Ainsi, chaque chômeur producteur qui voudrait s’engager librement dans un association sans but lucratif ou trouver une autre manière d’exister socialement, en utilisant et en co-gérant par exemple des espaces de travail librement accessibles, verrait son chômage proclamé comme inconditionnel.

Oui, Madame Greoli, les chômeurs sont producteurs de richesse. Comme tout individu (ou presque) sur cette terre. Il faut juste leur donner les moyens d’effectuer ce qu’ils aspirent à faire comme des “grands”, comme des adultes qu’ils sont, individuellement et collectivement, ce qui passe d’abord par l’accès à des allocations correctes et pas à une aumône de survie.
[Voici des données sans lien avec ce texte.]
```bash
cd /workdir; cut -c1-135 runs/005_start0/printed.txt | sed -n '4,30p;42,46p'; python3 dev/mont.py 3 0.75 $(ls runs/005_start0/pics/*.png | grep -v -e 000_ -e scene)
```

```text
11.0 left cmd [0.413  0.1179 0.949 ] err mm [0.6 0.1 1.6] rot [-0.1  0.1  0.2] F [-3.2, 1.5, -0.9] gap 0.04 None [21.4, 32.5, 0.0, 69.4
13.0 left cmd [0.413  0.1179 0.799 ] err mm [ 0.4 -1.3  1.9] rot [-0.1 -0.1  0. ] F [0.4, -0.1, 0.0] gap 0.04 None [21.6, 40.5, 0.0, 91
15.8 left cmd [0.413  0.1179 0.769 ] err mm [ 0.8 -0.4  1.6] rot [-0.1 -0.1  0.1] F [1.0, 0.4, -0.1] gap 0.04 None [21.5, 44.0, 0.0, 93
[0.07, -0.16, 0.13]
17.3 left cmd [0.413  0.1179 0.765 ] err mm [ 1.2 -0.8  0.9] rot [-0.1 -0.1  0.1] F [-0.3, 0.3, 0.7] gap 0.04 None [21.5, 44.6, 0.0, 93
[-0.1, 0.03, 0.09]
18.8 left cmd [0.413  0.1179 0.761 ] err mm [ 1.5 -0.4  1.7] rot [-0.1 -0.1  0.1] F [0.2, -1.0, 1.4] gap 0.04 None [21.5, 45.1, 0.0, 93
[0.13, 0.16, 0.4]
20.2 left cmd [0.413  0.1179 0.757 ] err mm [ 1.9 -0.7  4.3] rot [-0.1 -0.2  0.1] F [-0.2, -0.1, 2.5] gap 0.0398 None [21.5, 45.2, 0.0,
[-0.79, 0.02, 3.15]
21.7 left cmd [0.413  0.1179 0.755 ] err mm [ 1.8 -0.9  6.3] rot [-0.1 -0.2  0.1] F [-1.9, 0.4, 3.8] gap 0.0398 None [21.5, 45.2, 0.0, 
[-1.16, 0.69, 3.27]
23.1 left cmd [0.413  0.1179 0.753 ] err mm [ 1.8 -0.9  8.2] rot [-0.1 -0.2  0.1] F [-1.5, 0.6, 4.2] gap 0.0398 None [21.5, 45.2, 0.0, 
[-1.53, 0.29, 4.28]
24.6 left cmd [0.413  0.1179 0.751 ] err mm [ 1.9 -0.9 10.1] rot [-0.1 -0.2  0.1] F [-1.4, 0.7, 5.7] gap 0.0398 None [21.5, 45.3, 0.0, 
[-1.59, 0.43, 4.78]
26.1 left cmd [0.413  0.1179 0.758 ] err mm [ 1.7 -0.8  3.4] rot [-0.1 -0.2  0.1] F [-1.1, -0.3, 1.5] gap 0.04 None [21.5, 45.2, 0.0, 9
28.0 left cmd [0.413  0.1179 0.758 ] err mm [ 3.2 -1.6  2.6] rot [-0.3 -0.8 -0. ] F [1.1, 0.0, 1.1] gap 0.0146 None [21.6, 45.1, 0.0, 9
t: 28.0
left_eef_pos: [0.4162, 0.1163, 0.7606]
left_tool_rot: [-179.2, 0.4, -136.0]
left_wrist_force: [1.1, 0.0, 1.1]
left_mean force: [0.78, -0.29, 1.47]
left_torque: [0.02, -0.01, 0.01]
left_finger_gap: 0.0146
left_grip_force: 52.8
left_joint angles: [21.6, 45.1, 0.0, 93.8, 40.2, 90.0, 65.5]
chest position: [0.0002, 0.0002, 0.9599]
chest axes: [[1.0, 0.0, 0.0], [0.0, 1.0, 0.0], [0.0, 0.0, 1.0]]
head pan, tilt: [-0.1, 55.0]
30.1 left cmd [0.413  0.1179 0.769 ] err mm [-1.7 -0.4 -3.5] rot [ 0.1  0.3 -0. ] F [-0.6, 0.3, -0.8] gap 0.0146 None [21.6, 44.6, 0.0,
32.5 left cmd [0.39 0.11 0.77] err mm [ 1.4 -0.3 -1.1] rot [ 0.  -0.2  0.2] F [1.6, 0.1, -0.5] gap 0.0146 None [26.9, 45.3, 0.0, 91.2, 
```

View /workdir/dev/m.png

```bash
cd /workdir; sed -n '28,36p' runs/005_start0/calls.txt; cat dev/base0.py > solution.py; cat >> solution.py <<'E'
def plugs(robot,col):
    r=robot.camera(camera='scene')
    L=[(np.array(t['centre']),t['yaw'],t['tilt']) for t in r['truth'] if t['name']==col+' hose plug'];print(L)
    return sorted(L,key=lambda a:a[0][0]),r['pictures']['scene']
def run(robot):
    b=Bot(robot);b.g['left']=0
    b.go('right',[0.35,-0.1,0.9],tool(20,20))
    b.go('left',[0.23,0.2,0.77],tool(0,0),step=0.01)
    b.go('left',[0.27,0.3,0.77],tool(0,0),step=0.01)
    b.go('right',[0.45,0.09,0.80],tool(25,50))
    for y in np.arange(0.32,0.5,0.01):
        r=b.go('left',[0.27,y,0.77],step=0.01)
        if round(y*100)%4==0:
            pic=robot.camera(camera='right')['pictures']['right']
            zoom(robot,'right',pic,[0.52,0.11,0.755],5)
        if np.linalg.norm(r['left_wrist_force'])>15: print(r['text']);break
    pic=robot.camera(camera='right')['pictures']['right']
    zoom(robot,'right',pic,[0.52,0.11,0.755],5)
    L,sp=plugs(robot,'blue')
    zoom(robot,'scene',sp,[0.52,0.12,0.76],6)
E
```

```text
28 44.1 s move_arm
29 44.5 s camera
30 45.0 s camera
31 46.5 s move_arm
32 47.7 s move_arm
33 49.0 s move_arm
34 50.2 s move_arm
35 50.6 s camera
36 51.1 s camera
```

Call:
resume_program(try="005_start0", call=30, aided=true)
Nous n’avons pas besoin d’employeurs pour travailler

Non, Madame Greoli, nous n’avons pas besoin d’employeurs pour travailler, nous ne sommes pas motivés par le fait d’aller nous faire exploiter et nous soumettre à des ordres. D’autres motivations, qui manifestement vous échappent, nous font nous lever tous le jours et font que nous n’avons pas besoin que l’Etat nous prenne par le collier pour nous tenir debout. Ce qui nous mobilise, c’est  de nous libérer (et libérer notre travail) de nos maîtres, du prisme du marché où ils enferment toute relation sociale et économique,  et de leurs valets politiques, dont vous et votre parti faites partie. Ce qui nous mobilise, c’est de récupérer ce qui nous appartient, nos outils et nos espaces de travail, accaparés par les propriétaires lucratifs, pour en user, nous,  sans but lucratif et les co-gérer comme des biens communs qui appartiennent autant à nous qu’à ceux qui viendront après nous.